Август зашёл один раз к Ротшильду, и он никогда этого не забудет.
— Боже, подумать только, полтораста вооружённых револьверами людей, стоящих у дверей на страже!
— Но вы всё-таки прошли?
— Мне-то они ничего не сделали, — сказал Август. — Мне приходилось видеть воинов и разбойничьи банды пострашнее этих, и потом у меня у самого был револьвер. И если б они вздумали стрелять, то им не пришлось бы состариться. Это были приличные люди, на них было много золота, и они были благородные; но я-то встречал крупных капитанов и генералов и прежде, поэтому не обратил на них внимания. Они спросили меня, зачем я пришёл. «Это я скажу вашему начальнику», — отвечал я. Тогда они пошли со мной к начальнику, а он был ещё важнее, с перьями и в бусах, но я и прежде видал королей и президентов. «Что вам надо от Ротшильда?» — спросил он. «Я хочу продать ему крупный бриллиант, который я привёз из страны, называемой Перу...»

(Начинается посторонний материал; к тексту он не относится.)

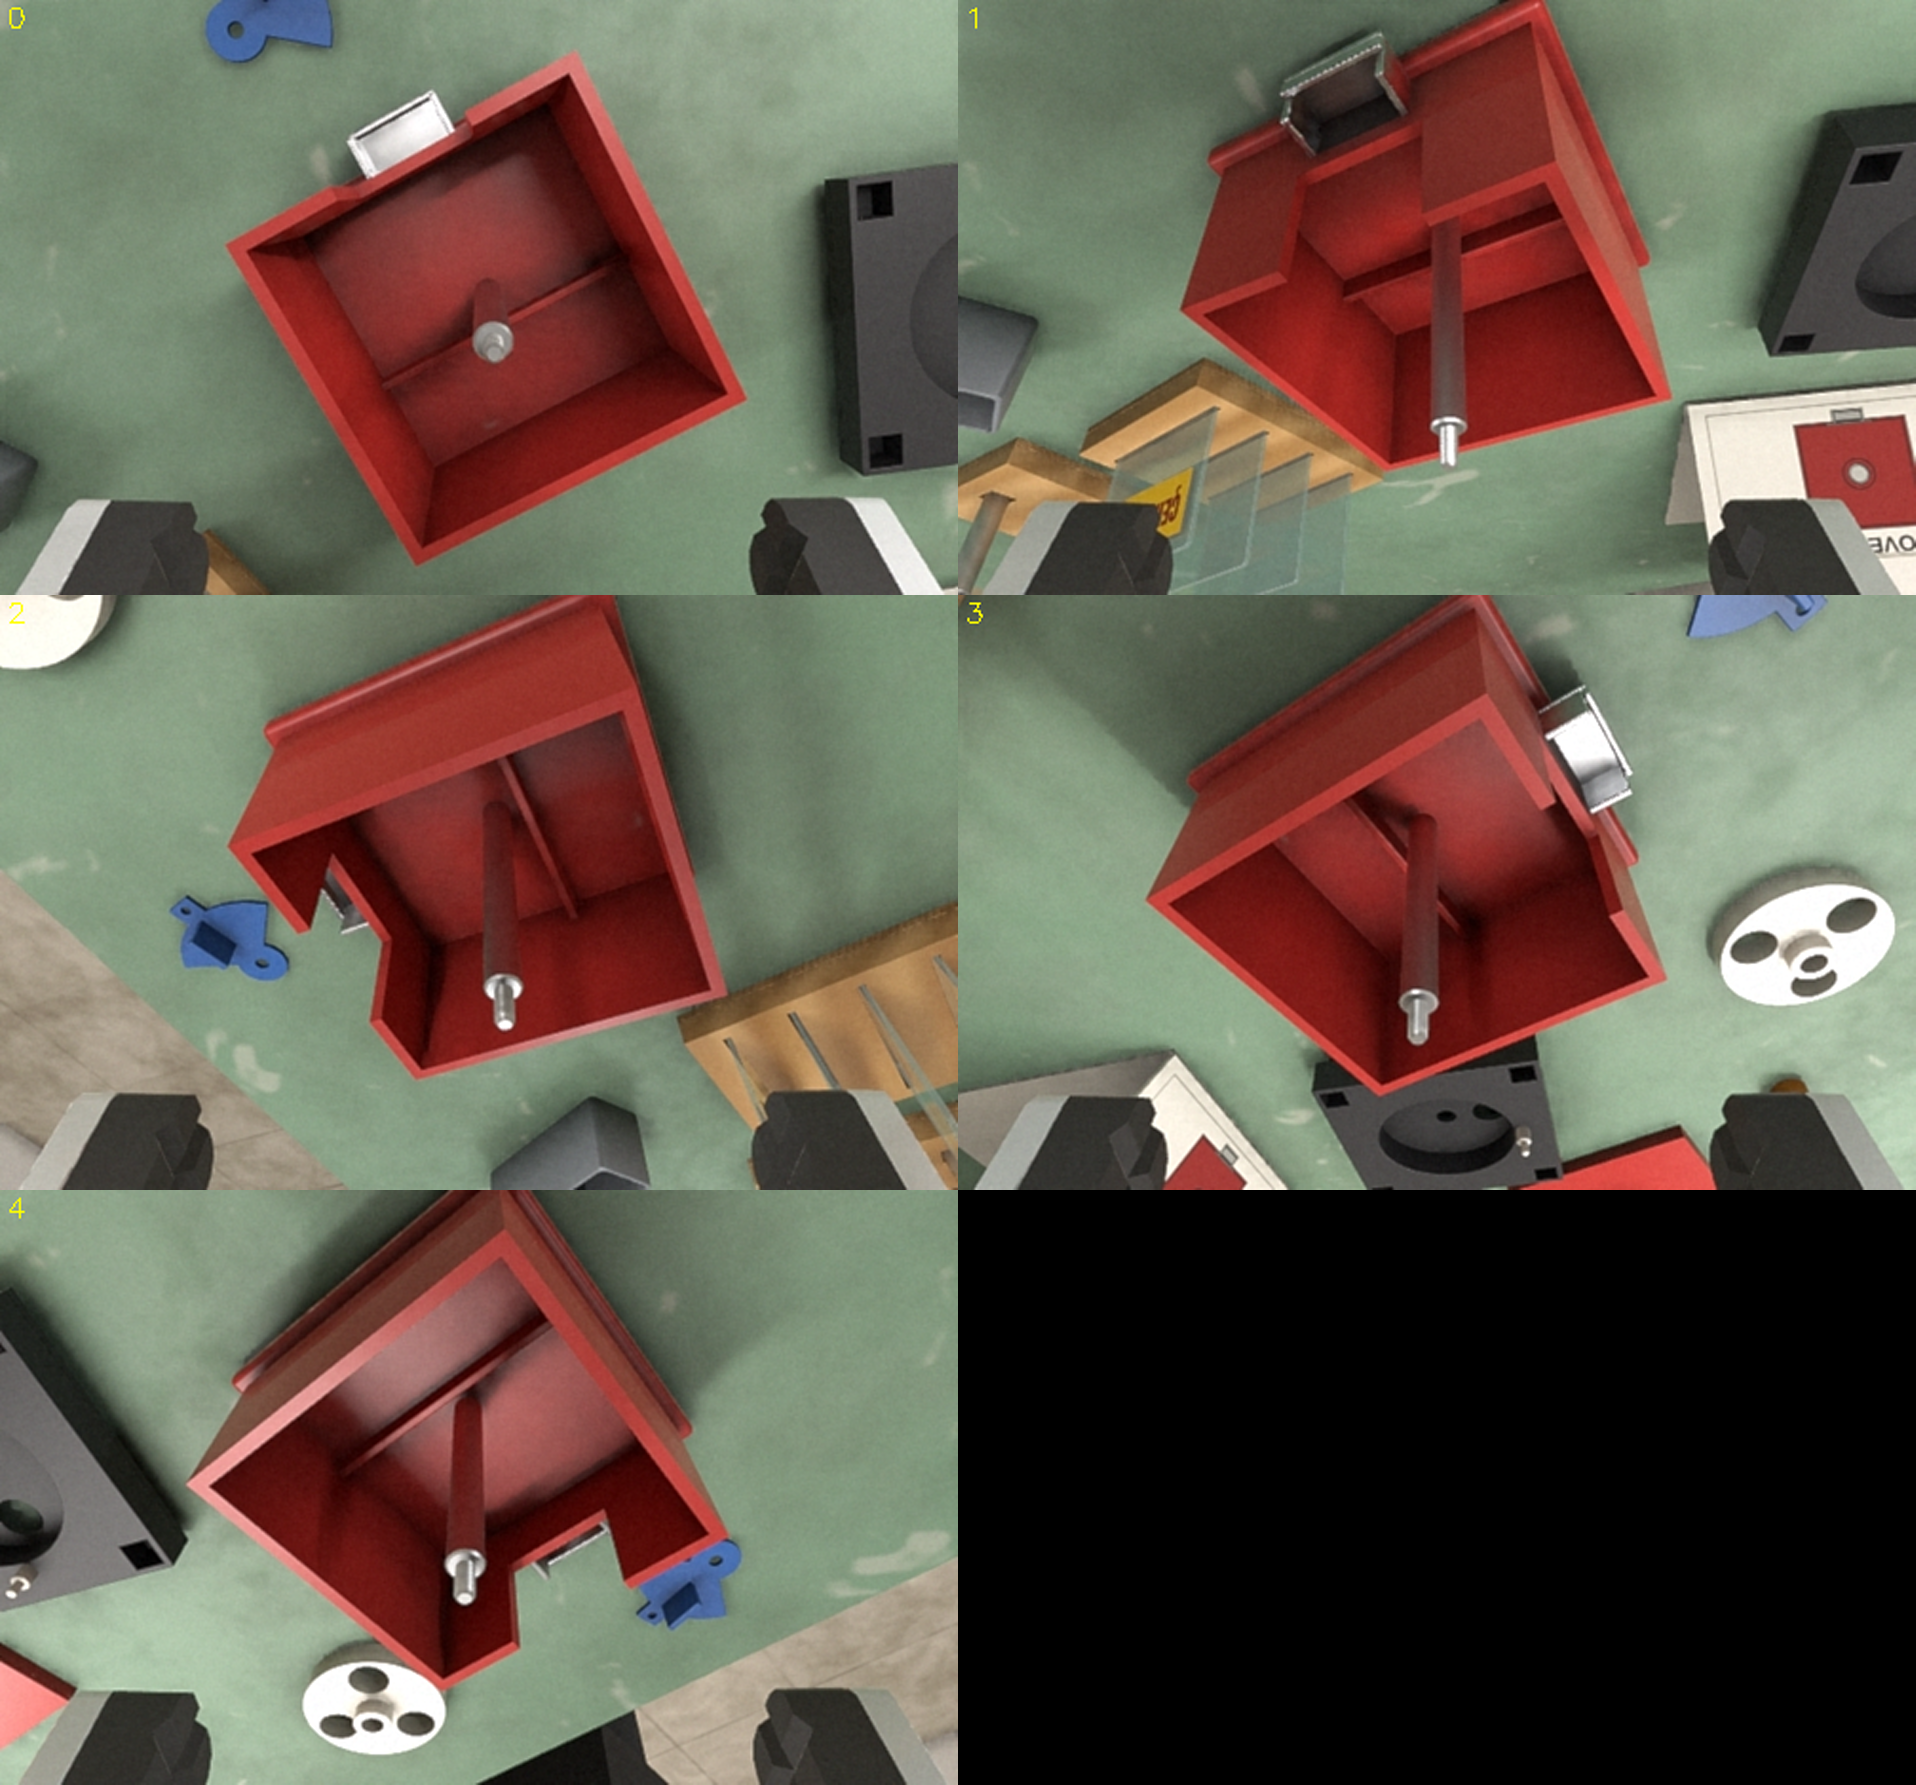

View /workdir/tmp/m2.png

— Это правда? — спросил доктор.
Август немного обиделся:
— Ещё бы не правда! Я всегда слежу за тем, чтобы не говорить лишнего. И к тому же к Ротшильду не обратишься с выдумкой.
— Итак, вас пропустили?
— Ну, конечно. Я вошёл к человеку, поклонился и сказал, что мне нужно. Отличный человек для разговора, всё равно как какой-нибудь чиновник. «Покажите мне бриллиант», — сказал он. Я показал, и он тотчас купил его. Он не стал даже торговаться, вынул бумажник и заплатил. И что это был за бумажник! Если б мы запихали в наш обыкновенный бумажник целую газету и четыре или шесть колод карт, то и тогда он не был бы так толст, как бумажник Ротшильда!
— Но он, вероятно, здорово похудел, после того как заплатил за бриллиант.
Август тотчас подхватил:
— Ещё бы! Сделался почти совсем плоским. Ведь он отвалил мне целую кучу денег.
— А сколько стоит такой крупный бриллиант?
— Гм, — протянул Август — гм!.. Чтобы не солгать, скажу по правде: не знаю. Знаю только, что в старости буду жить на то, что мне заплатили за этот бриллиант.
— Так, значит, не на то, что вы выиграли в лотерею?
— Конечно, нет! Разве тут есть на что подняться в горы и начать горное дело в широком масштабе?